= Onésimo Silveira =

Cape Verdean writer and politician (1935–2021)

Onésimo Silveira (February 10, 1935 – April 29, 2021) was a Cape Verdean politician and writer.

==Biography==
As a young poet, Silveira was one of the most prominent critics of the literary elite in Cape Verde. He was associated with the views of the Claridade group, and argued in favour of an African cultural identity of the islands.

Silveira was a student in Uppsala, Sweden, during the 1960s, after having spent a period in China. In Uppsala he had close links with the South Africa Committee of the city, which was crucial for the initiation of solidarity work for the African Party for the Independence of Guinea and Cape Verde (PAIGC) in Sweden. He became the representative of the PAIGC in Sweden. Silveira made several visits to Norway, where he established good relations with the Norwegian Council for Africa and the Norwegian Labour Party, and played a role in the securing of official Norwegian support for the PAIGC in 1972. He also represented the PAIGC during visits to Finland.

Silveira was dismissed from his position as the PAIGC representative in Sweden in November 1972. According to the PAIGC, his dismissal was a disciplinary action due to Silveira's failure to attend a meeting in Guinea-Conakry. However, the organization expressed its gratitude towards Silveira for his work in establishing links between Sweden and the PAIGC. Silveira later worked for the United Nations, representing the U.N. in countries like Somalia, Angola and Mozambique.

With the opening of multi-party politics in Cape Verde after 1990, Silveira was hostile to the African Party for the Independence of Cape Verde (PAICV). In November 1998, he formed his own political party, the Labour and Solidarity Party (PTS). He became mayor of the town of Mindelo.

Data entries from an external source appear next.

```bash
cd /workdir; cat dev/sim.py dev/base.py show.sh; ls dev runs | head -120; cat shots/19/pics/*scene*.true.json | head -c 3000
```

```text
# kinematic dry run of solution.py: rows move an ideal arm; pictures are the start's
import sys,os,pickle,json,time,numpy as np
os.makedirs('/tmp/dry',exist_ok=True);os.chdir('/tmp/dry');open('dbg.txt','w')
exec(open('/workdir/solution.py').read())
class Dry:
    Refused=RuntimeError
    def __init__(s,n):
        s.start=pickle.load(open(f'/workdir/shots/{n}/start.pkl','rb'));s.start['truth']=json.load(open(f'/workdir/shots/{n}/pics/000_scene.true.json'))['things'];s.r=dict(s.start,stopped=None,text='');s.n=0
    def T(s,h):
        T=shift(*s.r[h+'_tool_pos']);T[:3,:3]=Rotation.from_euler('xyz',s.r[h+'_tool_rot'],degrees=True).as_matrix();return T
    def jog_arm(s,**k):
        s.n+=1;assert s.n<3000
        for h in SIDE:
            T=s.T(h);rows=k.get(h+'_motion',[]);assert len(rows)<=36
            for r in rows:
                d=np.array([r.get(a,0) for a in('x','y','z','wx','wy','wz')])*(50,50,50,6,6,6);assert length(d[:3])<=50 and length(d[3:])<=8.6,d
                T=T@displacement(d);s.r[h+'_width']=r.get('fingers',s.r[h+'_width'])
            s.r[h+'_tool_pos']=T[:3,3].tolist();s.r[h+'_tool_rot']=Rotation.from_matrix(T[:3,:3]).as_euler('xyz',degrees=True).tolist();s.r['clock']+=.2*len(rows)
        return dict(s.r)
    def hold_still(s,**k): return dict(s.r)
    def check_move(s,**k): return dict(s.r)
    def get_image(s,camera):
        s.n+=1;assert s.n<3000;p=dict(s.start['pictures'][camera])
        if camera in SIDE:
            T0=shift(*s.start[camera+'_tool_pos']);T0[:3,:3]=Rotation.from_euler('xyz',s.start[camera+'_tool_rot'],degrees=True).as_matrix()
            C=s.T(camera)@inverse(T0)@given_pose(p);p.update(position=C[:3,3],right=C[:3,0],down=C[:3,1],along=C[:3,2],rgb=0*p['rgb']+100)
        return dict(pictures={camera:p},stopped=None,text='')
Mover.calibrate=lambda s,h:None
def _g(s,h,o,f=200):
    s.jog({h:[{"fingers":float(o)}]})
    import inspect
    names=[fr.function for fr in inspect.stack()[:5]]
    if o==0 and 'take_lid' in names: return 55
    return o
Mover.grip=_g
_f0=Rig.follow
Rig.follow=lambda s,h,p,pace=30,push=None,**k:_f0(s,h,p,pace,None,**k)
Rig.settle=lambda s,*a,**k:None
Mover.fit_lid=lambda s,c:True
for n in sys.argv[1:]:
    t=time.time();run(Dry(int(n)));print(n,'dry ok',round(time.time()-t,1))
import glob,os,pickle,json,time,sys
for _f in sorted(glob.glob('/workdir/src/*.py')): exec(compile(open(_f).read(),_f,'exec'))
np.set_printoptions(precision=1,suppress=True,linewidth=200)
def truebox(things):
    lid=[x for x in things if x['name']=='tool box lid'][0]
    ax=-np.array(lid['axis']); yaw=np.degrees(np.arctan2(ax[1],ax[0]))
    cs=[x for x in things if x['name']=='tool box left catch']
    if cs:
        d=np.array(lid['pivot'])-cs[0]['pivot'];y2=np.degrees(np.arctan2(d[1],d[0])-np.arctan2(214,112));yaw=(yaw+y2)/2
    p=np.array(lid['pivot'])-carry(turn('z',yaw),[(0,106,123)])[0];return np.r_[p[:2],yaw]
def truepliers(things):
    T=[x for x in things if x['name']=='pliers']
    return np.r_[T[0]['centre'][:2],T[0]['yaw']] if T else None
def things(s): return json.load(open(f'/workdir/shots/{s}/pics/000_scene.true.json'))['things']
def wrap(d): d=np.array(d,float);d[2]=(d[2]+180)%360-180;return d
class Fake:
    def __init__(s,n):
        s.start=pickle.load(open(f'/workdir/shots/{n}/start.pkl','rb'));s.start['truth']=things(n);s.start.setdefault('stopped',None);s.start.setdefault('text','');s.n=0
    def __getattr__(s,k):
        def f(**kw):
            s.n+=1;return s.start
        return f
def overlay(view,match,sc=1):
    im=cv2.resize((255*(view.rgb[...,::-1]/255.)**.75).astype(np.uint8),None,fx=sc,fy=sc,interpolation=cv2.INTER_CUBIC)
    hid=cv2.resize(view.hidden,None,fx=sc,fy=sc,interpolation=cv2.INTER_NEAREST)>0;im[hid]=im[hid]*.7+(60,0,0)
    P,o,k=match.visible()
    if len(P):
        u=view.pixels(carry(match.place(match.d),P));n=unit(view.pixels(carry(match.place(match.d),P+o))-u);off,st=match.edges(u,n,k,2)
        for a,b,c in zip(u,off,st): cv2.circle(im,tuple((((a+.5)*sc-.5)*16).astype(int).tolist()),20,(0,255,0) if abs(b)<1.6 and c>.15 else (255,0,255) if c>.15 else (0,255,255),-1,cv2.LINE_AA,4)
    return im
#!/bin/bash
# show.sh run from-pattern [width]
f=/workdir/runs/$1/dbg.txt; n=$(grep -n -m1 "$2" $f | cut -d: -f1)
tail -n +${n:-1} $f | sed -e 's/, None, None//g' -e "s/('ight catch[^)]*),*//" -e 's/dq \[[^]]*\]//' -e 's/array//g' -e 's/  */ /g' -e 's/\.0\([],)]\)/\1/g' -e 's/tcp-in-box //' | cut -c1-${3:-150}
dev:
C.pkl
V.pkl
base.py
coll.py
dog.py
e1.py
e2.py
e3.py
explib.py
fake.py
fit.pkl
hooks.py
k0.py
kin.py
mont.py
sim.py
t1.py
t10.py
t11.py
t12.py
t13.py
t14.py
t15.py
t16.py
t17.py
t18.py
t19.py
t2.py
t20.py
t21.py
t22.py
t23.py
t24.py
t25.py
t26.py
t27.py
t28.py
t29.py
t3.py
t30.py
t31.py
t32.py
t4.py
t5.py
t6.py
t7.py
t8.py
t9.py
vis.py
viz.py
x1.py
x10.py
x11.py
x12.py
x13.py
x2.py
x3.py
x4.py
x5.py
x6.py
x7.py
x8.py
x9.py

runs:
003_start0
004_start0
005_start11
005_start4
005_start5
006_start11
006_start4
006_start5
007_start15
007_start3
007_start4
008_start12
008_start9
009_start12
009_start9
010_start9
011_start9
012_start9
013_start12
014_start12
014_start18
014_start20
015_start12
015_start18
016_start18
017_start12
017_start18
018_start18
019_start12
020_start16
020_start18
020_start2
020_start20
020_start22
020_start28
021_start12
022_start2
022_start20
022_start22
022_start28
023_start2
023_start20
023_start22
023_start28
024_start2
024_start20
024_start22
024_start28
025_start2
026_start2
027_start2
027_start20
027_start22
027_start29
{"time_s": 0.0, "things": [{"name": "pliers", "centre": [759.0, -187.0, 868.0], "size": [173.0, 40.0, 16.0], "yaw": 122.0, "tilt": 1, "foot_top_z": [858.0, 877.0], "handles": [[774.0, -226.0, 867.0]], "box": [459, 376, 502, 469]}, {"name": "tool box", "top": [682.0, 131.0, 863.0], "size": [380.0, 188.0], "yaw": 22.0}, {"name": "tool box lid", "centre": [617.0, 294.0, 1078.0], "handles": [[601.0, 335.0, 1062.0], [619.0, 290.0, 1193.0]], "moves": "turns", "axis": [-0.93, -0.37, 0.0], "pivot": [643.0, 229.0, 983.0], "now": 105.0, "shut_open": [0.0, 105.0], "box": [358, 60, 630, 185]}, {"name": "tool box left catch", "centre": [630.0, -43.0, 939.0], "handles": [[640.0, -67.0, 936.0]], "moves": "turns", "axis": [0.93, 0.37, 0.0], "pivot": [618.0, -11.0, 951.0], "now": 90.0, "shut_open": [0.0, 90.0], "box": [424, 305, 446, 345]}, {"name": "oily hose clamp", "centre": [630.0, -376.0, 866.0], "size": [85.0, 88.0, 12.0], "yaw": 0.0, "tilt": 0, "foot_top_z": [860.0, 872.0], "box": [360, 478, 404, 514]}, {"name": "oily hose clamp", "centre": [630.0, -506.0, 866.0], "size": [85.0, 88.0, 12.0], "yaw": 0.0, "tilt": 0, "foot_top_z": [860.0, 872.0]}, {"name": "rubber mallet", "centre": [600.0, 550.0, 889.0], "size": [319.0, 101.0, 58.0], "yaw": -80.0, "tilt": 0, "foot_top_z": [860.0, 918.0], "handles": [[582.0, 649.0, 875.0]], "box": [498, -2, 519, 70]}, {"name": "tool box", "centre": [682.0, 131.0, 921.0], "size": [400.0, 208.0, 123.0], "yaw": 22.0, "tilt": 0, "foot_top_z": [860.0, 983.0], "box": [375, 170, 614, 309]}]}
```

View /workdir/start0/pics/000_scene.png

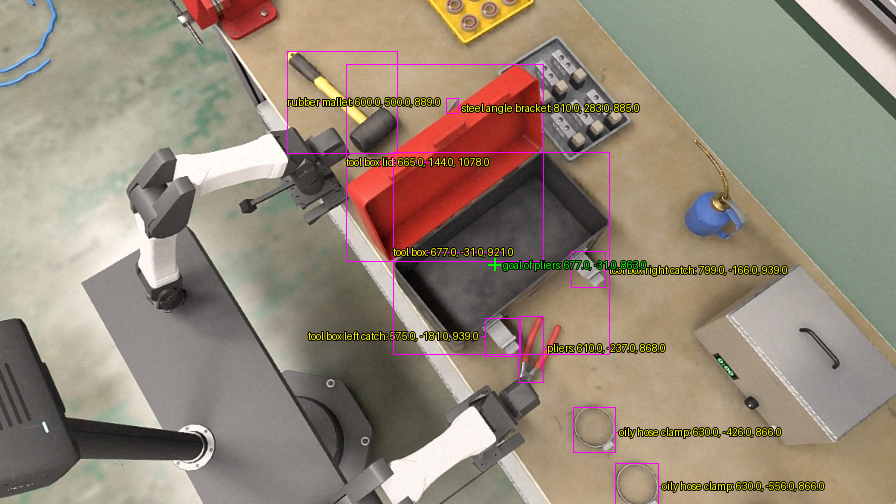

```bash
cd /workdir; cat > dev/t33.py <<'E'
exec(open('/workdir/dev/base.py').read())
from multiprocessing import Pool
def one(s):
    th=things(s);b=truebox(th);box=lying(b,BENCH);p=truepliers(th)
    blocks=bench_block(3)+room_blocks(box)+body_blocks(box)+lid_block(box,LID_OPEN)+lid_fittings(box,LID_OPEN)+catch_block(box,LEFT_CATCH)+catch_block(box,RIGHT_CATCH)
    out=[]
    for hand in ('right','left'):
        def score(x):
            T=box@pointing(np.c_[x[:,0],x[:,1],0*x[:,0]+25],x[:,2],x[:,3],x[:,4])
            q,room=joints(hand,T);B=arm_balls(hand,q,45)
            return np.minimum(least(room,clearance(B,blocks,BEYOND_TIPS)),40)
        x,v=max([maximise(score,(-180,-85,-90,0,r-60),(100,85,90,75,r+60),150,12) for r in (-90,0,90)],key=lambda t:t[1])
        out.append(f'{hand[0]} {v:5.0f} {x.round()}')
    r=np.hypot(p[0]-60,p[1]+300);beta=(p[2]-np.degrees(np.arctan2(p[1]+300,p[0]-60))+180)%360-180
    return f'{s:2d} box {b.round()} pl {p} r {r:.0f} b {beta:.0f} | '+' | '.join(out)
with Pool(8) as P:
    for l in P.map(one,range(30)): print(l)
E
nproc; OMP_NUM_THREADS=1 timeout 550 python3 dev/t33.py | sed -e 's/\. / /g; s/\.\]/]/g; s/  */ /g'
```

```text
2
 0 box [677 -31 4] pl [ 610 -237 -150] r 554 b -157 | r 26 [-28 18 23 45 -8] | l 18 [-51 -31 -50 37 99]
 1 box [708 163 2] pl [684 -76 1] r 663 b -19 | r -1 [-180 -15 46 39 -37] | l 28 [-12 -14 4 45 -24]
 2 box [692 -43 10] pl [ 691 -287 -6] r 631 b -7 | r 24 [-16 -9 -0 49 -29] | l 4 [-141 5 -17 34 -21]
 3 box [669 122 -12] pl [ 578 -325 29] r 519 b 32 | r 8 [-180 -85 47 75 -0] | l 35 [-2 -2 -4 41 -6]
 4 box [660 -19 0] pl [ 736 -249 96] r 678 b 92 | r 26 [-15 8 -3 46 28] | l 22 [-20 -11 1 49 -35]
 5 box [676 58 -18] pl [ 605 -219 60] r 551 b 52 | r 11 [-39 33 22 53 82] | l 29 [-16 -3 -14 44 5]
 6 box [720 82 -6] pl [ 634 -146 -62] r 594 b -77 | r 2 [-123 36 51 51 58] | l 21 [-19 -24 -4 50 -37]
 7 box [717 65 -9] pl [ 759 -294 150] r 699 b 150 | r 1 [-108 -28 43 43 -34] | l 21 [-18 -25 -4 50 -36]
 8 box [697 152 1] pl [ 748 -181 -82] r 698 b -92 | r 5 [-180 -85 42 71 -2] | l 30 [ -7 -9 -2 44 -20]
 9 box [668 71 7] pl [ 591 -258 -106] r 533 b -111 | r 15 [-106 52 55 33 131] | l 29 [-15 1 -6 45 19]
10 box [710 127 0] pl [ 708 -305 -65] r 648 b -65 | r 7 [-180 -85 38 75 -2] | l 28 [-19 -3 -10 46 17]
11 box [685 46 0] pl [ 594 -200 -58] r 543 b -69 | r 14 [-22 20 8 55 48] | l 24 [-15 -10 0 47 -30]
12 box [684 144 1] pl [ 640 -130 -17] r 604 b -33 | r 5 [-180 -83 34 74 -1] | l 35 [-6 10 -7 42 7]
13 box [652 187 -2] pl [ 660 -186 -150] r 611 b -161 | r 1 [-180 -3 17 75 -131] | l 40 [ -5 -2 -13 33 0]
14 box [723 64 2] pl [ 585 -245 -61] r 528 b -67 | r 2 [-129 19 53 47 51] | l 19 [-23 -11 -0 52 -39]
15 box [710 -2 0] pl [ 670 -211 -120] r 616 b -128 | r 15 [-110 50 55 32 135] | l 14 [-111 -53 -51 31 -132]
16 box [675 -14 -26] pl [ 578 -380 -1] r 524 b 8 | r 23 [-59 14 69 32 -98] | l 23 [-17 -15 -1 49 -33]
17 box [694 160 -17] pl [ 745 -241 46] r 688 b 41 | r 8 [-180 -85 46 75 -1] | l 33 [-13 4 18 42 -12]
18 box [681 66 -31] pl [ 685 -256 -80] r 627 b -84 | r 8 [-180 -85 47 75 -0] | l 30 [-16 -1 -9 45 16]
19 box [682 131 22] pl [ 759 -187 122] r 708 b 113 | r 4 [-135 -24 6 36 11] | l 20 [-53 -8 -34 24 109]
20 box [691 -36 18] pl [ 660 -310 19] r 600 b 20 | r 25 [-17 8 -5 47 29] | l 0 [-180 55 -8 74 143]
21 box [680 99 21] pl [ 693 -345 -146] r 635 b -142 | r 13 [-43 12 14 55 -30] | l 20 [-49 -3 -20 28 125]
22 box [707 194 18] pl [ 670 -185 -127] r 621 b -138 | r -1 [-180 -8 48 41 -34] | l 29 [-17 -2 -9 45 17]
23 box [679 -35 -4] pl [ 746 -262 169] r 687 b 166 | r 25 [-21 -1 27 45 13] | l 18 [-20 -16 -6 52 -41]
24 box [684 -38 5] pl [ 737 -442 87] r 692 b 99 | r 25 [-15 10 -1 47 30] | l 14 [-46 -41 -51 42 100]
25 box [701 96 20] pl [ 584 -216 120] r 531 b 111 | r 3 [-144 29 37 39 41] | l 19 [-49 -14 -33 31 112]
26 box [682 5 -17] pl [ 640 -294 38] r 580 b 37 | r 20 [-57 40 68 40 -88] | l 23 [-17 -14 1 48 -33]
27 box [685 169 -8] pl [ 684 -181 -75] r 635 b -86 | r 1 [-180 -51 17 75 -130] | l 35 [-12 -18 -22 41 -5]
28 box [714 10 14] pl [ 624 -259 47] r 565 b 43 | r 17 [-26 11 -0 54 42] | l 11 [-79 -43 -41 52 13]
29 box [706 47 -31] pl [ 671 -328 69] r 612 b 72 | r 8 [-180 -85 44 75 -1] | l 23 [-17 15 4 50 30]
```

In 2006 he was elected member of parliament as a PAICV candidate.

==Bibliography==
- Toda a gente fala; sim, senhor. Sá da Bandeira: Publicações Imbondeiro, 1960.
- Hora grande; poesia caboverdiana. Nova Lisboa: Publicações Bailunda, 1962.
- Consciencializac̦ão na literatura caboverdiana. Lisboa: Edic̦ão da Casa dos Estudantes do Império, 1963.
- Africa South of the Sahara: Party Systems and Ideologies of Socialism. Stockholm: Rabén och Sjögren, 1976.
- A saga das as-secas e das graças de nossenhor. Portugal: Publicações Europa-América, 1991.
- A tortura em nome do partido único: o PAICV e a sua polícia política: [depoimentos]. [S. Vicente, Cabo Verde]: Edições Terra Nova e Ponto & Vírgula, 1992.
- Contribuição para a construção da democracia em Cabo Verde, (Intervenções). Gráfica do Mindelo, 1994.
- A democracia em Cabo Verde. Extra-colecção. Lisboa: Edições Colibri, 2005.
- Roque, Fátima, Joaquim Alberto Chissano, Onésimo Silveira, and António de Almeida Santos. África, a NEPAD e o futuro. Luanda, Angola: Texto Editores, 2007.
- Poemas do tempo de trevas: Saga (poesia inédita e dispersa) Hora grande (reedição). Praia: Instituto da Biblioteca Nacional e do Livro, 2008.